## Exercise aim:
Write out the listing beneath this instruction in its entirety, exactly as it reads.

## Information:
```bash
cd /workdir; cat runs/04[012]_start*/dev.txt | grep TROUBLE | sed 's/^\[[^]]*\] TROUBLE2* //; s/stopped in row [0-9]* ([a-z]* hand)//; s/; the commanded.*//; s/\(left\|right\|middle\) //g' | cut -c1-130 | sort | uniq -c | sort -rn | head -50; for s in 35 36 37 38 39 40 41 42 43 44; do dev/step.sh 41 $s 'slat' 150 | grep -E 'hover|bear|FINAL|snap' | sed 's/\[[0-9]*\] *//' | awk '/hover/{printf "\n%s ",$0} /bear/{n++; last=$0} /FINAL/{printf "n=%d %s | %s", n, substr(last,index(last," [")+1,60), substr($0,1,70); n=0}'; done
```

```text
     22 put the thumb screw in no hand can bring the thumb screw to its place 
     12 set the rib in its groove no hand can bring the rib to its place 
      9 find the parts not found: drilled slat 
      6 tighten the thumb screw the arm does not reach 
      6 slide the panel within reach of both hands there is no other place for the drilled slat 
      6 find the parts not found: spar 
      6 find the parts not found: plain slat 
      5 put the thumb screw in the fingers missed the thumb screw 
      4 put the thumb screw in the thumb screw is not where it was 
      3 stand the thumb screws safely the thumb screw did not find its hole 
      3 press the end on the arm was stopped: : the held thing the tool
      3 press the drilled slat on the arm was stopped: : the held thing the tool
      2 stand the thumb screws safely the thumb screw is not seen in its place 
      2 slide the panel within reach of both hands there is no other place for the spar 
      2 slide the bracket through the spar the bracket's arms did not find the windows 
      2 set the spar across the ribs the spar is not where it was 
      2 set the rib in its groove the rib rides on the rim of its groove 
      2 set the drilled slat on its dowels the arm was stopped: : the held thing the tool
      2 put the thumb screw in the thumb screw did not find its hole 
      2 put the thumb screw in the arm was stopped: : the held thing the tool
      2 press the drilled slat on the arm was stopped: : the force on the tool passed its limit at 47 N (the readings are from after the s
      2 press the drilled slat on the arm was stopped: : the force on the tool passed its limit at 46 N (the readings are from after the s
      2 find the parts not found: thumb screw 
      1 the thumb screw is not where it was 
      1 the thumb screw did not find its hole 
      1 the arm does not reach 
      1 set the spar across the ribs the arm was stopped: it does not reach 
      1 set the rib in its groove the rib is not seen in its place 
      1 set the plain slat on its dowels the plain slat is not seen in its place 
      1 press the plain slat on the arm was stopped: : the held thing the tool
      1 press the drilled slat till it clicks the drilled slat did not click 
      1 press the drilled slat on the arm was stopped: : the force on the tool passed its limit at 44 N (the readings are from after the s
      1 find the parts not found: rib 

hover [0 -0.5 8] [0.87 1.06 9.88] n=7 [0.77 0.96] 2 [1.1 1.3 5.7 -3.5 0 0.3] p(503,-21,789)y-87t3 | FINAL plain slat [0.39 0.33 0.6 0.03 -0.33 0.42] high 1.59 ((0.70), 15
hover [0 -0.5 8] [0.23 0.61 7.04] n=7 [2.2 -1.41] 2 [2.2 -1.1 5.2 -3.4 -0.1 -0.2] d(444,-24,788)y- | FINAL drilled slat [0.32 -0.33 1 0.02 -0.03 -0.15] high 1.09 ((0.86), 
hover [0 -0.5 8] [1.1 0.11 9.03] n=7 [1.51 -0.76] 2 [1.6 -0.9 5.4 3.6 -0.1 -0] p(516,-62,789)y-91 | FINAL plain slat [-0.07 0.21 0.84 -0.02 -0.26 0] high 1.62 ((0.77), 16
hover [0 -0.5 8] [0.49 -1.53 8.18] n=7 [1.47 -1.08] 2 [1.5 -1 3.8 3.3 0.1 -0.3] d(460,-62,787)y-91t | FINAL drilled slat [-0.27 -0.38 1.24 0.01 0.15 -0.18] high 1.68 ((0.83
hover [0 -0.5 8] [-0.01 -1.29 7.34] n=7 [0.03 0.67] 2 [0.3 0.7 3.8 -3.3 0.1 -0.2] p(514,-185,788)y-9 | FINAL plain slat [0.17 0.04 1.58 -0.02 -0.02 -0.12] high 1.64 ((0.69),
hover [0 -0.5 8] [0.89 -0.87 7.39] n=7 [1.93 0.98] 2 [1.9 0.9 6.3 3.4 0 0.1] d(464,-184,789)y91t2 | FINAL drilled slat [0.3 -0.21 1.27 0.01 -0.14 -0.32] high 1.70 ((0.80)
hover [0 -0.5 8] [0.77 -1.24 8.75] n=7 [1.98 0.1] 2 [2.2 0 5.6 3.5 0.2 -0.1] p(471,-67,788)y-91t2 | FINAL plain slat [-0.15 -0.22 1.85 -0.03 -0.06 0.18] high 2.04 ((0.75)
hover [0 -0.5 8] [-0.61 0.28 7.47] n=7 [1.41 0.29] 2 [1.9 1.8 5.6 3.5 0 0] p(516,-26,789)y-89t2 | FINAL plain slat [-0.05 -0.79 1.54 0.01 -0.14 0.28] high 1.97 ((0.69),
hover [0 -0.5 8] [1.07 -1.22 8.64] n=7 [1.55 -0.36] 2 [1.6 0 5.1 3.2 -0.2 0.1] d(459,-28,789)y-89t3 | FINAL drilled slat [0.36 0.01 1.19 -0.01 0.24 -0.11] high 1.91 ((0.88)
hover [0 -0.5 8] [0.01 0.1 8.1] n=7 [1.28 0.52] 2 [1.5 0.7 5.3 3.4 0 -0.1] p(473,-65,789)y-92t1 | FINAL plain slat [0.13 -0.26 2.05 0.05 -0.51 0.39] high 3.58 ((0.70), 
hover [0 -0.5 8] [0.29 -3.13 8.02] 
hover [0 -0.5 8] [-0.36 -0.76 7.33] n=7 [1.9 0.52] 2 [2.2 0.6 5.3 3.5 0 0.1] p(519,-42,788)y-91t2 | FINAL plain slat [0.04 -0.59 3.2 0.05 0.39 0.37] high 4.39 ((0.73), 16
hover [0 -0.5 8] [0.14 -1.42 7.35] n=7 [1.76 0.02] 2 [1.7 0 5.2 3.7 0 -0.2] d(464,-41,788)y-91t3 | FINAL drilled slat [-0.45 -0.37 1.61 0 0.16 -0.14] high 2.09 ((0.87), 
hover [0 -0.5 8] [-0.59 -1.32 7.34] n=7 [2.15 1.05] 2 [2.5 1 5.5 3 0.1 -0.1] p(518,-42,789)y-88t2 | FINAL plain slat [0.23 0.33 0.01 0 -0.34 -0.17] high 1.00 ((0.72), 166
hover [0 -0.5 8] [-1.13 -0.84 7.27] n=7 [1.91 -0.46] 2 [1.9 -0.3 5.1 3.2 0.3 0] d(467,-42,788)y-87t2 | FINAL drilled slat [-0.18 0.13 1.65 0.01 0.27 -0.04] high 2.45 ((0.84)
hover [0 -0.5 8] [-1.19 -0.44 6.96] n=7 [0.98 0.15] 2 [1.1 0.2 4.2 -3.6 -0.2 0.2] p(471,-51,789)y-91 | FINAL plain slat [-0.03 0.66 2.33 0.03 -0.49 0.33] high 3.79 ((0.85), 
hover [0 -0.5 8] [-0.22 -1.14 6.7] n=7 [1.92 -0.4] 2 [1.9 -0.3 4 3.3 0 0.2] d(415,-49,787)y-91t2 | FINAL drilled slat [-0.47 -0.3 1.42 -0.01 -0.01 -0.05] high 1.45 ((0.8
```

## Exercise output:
```bash
cd /workdir; cat runs/04[012]_start*/dev.txt | grep TROUBLE | sed 's/^\[[^]]*\] TROUBLE2* //; s/stopped in row [0-9]* ([a-z]* hand)//; s/; the commanded.*//; s/\(left\|right\|middle\) //g' | cut -c1-130 | sort | uniq -c | sort -rn | head -50; for s in 35 36 37 38 39 40 41 42 43 44; do dev/step.sh 41 $s 'slat' 150 | grep -E 'hover|bear|FINAL|snap' | sed 's/\[[0-9]*\] *//' | awk '/hover/{printf "\n%s ",$0} /bear/{n++; last=$0} /FINAL/{printf "n=%d %s | %s", n, substr(last,index(last," [")+1,60), substr($0,1,70); n=0}'; done
```

```text
     22 put the thumb screw in no hand can bring the thumb screw to its place 
     12 set the rib in its groove no hand can bring the rib to its place 
      9 find the parts not found: drilled slat 
      6 tighten the thumb screw the arm does not reach 
      6 slide the panel within reach of both hands there is no other place for the drilled slat 
      6 find the parts not found: spar 
      6 find the parts not found: plain slat 
      5 put the thumb screw in the fingers missed the thumb screw 
      4 put the thumb screw in the thumb screw is not where it was 
      3 stand the thumb screws safely the thumb screw did not find its hole 
      3 press the end on the arm was stopped: : the held thing the tool
      3 press the drilled slat on the arm was stopped: : the held thing the tool
      2 stand the thumb screws safely the thumb screw is not seen in its place 
      2 slide the panel within reach of both hands there is no other place for the spar 
      2 slide the bracket through the spar the bracket's arms did not find the windows 
      2 set the spar across the ribs the spar is not where it was 
      2 set the rib in its groove the rib rides on the rim of its groove 
      2 set the drilled slat on its dowels the arm was stopped: : the held thing the tool
      2 put the thumb screw in the thumb screw did not find its hole 
      2 put the thumb screw in the arm was stopped: : the held thing the tool
      2 press the drilled slat on the arm was stopped: : the force on the tool passed its limit at 47 N (the readings are from after the s
      2 press the drilled slat on the arm was stopped: : the force on the tool passed its limit at 46 N (the readings are from after the s
      2 find the parts not found: thumb screw 
      1 the thumb screw is not where it was 
      1 the thumb screw did not find its hole 
      1 the arm does not reach 
      1 set the spar across the ribs the arm was stopped: it does not reach 
      1 set the rib in its groove the rib is not seen in its place 
      1 set the plain slat on its dowels the plain slat is not seen in its place 
      1 press the plain slat on the arm was stopped: : the held thing the tool
      1 press the drilled slat till it clicks the drilled slat did not click 
      1 press the drilled slat on the arm was stopped: : the force on the tool passed its limit at 44 N (the readings are from after the s
      1 find the parts not found: rib 

hover [0 -0.5 8] [0.87 1.06 9.88] n=7 [0.77 0.96] 2 [1.1 1.3 5.7 -3.5 0 0.3] p(503,-21,789)y-87t3 | FINAL plain slat [0.39 0.33 0.6 0.03 -0.33 0.42] high 1.59 ((0.70), 15
hover [0 -0.5 8] [0.23 0.61 7.04] n=7 [2.2 -1.41] 2 [2.2 -1.1 5.2 -3.4 -0.1 -0.2] d(444,-24,788)y- | FINAL drilled slat [0.32 -0.33 1 0.02 -0.03 -0.15] high 1.09 ((0.86), 
hover [0 -0.5 8] [1.1 0.11 9.03] n=7 [1.51 -0.76] 2 [1.6 -0.9 5.4 3.6 -0.1 -0] p(516,-62,789)y-91 | FINAL plain slat [-0.07 0.21 0.84 -0.02 -0.26 0] high 1.62 ((0.77), 16
hover [0 -0.5 8] [0.49 -1.53 8.18] n=7 [1.47 -1.08] 2 [1.5 -1 3.8 3.3 0.1 -0.3] d(460,-62,787)y-91t | FINAL drilled slat [-0.27 -0.38 1.24 0.01 0.15 -0.18] high 1.68 ((0.83
hover [0 -0.5 8] [-0.01 -1.29 7.34] n=7 [0.03 0.67] 2 [0.3 0.7 3.8 -3.3 0.1 -0.2] p(514,-185,788)y-9 | FINAL plain slat [0.17 0.04 1.58 -0.02 -0.02 -0.12] high 1.64 ((0.69),
hover [0 -0.5 8] [0.89 -0.87 7.39] n=7 [1.93 0.98] 2 [1.9 0.9 6.3 3.4 0 0.1] d(464,-184,789)y91t2 | FINAL drilled slat [0.3 -0.21 1.27 0.01 -0.14 -0.32] high 1.70 ((0.80)
hover [0 -0.5 8] [0.77 -1.24 8.75] n=7 [1.98 0.1] 2 [2.2 0 5.6 3.5 0.2 -0.1] p(471,-67,788)y-91t2 | FINAL plain slat [-0.15 -0.22 1.85 -0.03 -0.06 0.18] high 2.04 ((0.75)
hover [0 -0.5 8] [-0.61 0.28 7.47] n=7 [1.41 0.29] 2 [1.9 1.8 5.6 3.5 0 0] p(516,-26,789)y-89t2 | FINAL plain slat [-0.05 -0.79 1.54 0.01 -0.14 0.28] high 1.97 ((0.69),
hover [0 -0.5 8] [1.07 -1.22 8.64] n=7 [1.55 -0.36] 2 [1.6 0 5.1 3.2 -0.2 0.1] d(459,-28,789)y-89t3 | FINAL drilled slat [0.36 0.01 1.19 -0.01 0.24 -0.11] high 1.91 ((0.88)
hover [0 -0.5 8] [0.01 0.1 8.1] n=7 [1.28 0.52] 2 [1.5 0.7 5.3 3.4 0 -0.1] p(473,-65,789)y-92t1 | FINAL plain slat [0.13 -0.26 2.05 0.05 -0.51 0.39] high 3.58 ((0.70), 
hover [0 -0.5 8] [0.29 -3.13 8.02] 
hover [0 -0.5 8] [-0.36 -0.76 7.33] n=7 [1.9 0.52] 2 [2.2 0.6 5.3 3.5 0 0.1] p(519,-42,788)y-91t2 | FINAL plain slat [0.04 -0.59 3.2 0.05 0.39 0.37] high 4.39 ((0.73), 16
hover [0 -0.5 8] [0.14 -1.42 7.35] n=7 [1.76 0.02] 2 [1.7 0 5.2 3.7 0 -0.2] d(464,-41,788)y-91t3 | FINAL drilled slat [-0.45 -0.37 1.61 0 0.16 -0.14] high 2.09 ((0.87), 
hover [0 -0.5 8] [-0.59 -1.32 7.34] n=7 [2.15 1.05] 2 [2.5 1 5.5 3 0.1 -0.1] p(518,-42,789)y-88t2 | FINAL plain slat [0.23 0.33 0.01 0 -0.34 -0.17] high 1.00 ((0.72), 166
hover [0 -0.5 8] [-1.13 -0.84 7.27] n=7 [1.91 -0.46] 2 [1.9 -0.3 5.1 3.2 0.3 0] d(467,-42,788)y-87t2 | FINAL drilled slat [-0.18 0.13 1.65 0.01 0.27 -0.04] high 2.45 ((0.84)
hover [0 -0.5 8] [-1.19 -0.44 6.96] n=7 [0.98 0.15] 2 [1.1 0.2 4.2 -3.6 -0.2 0.2] p(471,-51,789)y-91 | FINAL plain slat [-0.03 0.66 2.33 0.03 -0.49 0.33] high 3.79 ((0.85), 
hover [0 -0.5 8] [-0.22 -1.14 6.7] n=7 [1.92 -0.4] 2 [1.9 -0.3 4 3.3 0 0.2] d(415,-49,787)y-91t2 | FINAL drilled slat [-0.47 -0.3 1.42 -0.01 -0.01 -0.05] high 1.45 ((0.8
```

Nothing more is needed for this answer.